SECTION 3.9 No Default. Neither the Company nor any of its
Subsidiaries is in violation of any term of (i) its organizational certificate
or bylaws (or similar governing documents), (ii) any agreement to which it is a
party or by which it is bound, or (iii) any non-U.S. or domestic law, order,
writ, injunction, decree, ordinance, award, stipulation, statute, rule or
regulation entered by a Governmental Entity ("LAW") applicable to the Company,
its Subsidiaries or any of their respective properties or assets, the
consequence of which violation does or would reasonably be expected to have,
individually or in the aggregate, a Material Adverse Effect on the Company.
SECTION 3.10 Property. (a) The Company owns no real property.
(b) Each of the Company and its Subsidiaries has valid
leasehold interests in all of its leased real property.

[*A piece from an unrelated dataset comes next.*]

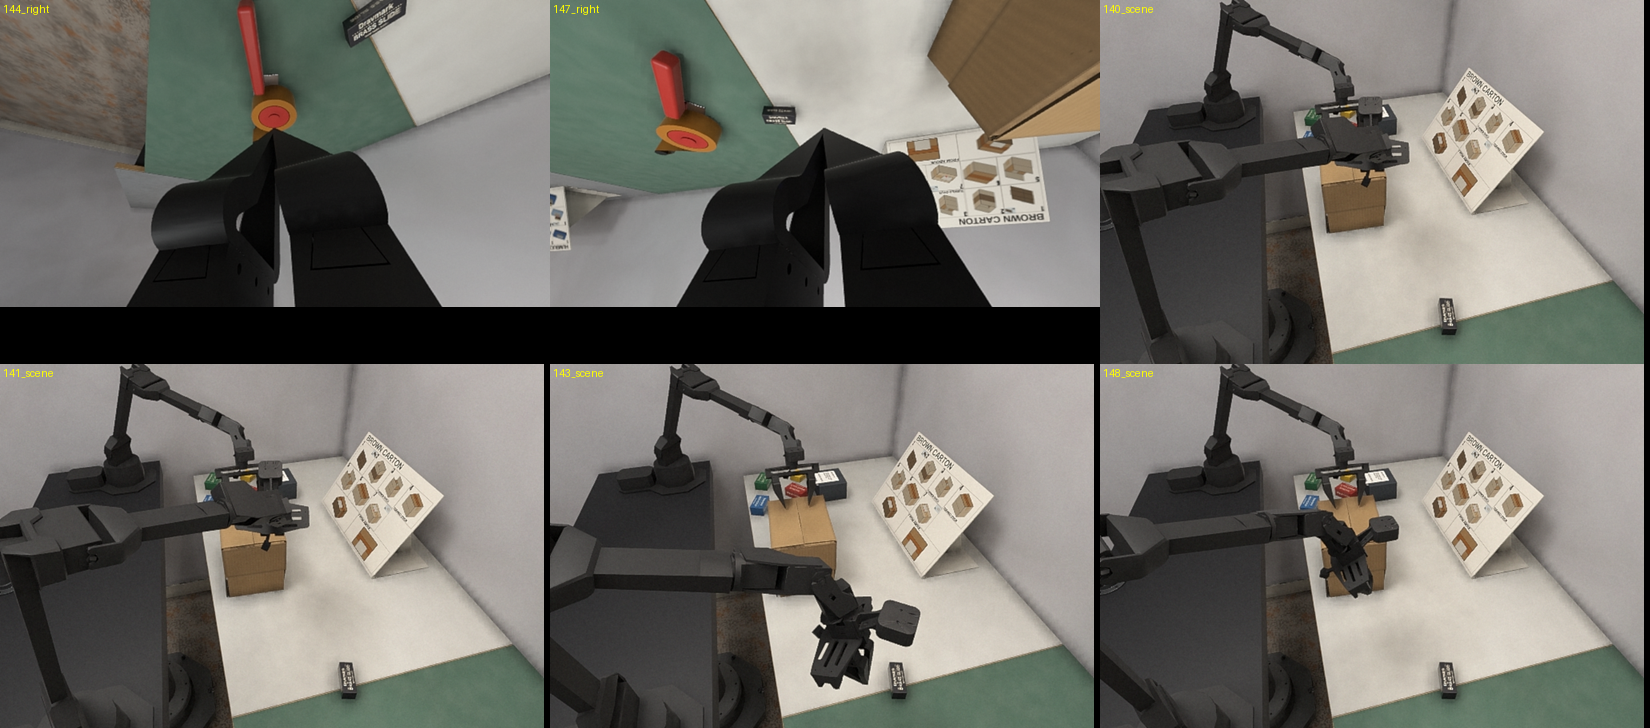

(c) Each of the Company and its Subsidiaries enjoy peaceful
and undisturbed possession under, and has complied in all material respects with
the terms of, all leases to which it is a party, and all such leases are in full
force and effect, except to the extent that does not or would not reasonably be
expected to have, individually or in the aggregate, a Material Adverse Effect on
the Company.
SECTION 3.11 Litigation. Except as set forth in Section 3.11
of the Company Disclosure Schedule or to the extent publicly disclosed by the
Company in the Company Reports, there is no suit, claim, action, proceeding or
investigation pending or, to the Company's knowledge, threatened against the
Company or any of its Subsidiaries or any of their respective properties or
assets which (a) seeks damages in excess of $250,000, (b) seeks material
14
equitable relief or remediation, (c) does or would reasonably be expected to
have, individually or in the aggregate, a Material Adverse Effect on the Company
or (d) as of the date hereof, questions the validity of this Agreement, the
Stock Option Agreement or any action to be taken by the Company in connection
with the consummation of the transactions contemplated hereby or thereby or
could otherwise prevent or delay the consummation of the transactions
contemplated by this Agreement. Except as set forth in Section 3.11 of the
Company Disclosure Schedule or to the extent publicly disclosed by the Company
in the Company Reports, none of the Company or its Subsidiaries is subject to
any outstanding material order, writ, injunction, decree or cease and desist
order.
SECTION 3.12 Compliance with Applicable Law. The Company and
its Subsidiaries hold all permits, licenses, variances, exemptions, orders and
approvals of all Governmental Entities necessary for the lawful conduct of their
respective businesses (the "COMPANY PERMITS"), except for failures to hold such
permits, licenses, variances, exemptions, order and approvals which do not or
would not reasonably be expected to have, individually or in the aggregate, a
Material Adverse Effect on the Company. The Company and its Subsidiaries are in
compliance with the terms of the Company Permits, except where the failure to so
comply does not or would not reasonably be expected to have, individually or in
the aggregate, a Material Adverse Effect on the Company. The businesses of the
Company and its Subsidiaries are not being conducted in violation of any Law
applicable to the Company or its Subsidiaries except for violations or possible
violations which do not and would not reasonably be expected to have,
individually or in the aggregate, a Material Adverse Effect on the Company. To
the Company's knowledge, no investigation by any Governmental Entity other than
periodic examinations conducted in the ordinary course with respect to the
Company or its Subsidiaries is pending or threatened, nor, to the Company's
knowledge, has any Governmental Entity indicated an intention to conduct the
same.
SECTION 3.13 Employee Plans. (a) Section 3.13(a) of the
Company Disclosure Schedule sets forth a list of all material "employee benefit
plans," as defined in Section 3(3) of the Employee Retirement Income Security
Act of 1974, as amended ("ERISA"), and all material bonus or other incentive
compensation, stock option, stock award, stock purchase or equity-based
compensation, deferred compensation, severance, sick leave, vacation, salary
continuation, medical, life insurance, scholarship, company car, or employee
loan plan, policy or agreement except government-mandated plans (each a "COMPANY
EMPLOYEE BENEFIT PLAN" and collectively, the "COMPANY EMPLOYEE BENEFIT PLANS")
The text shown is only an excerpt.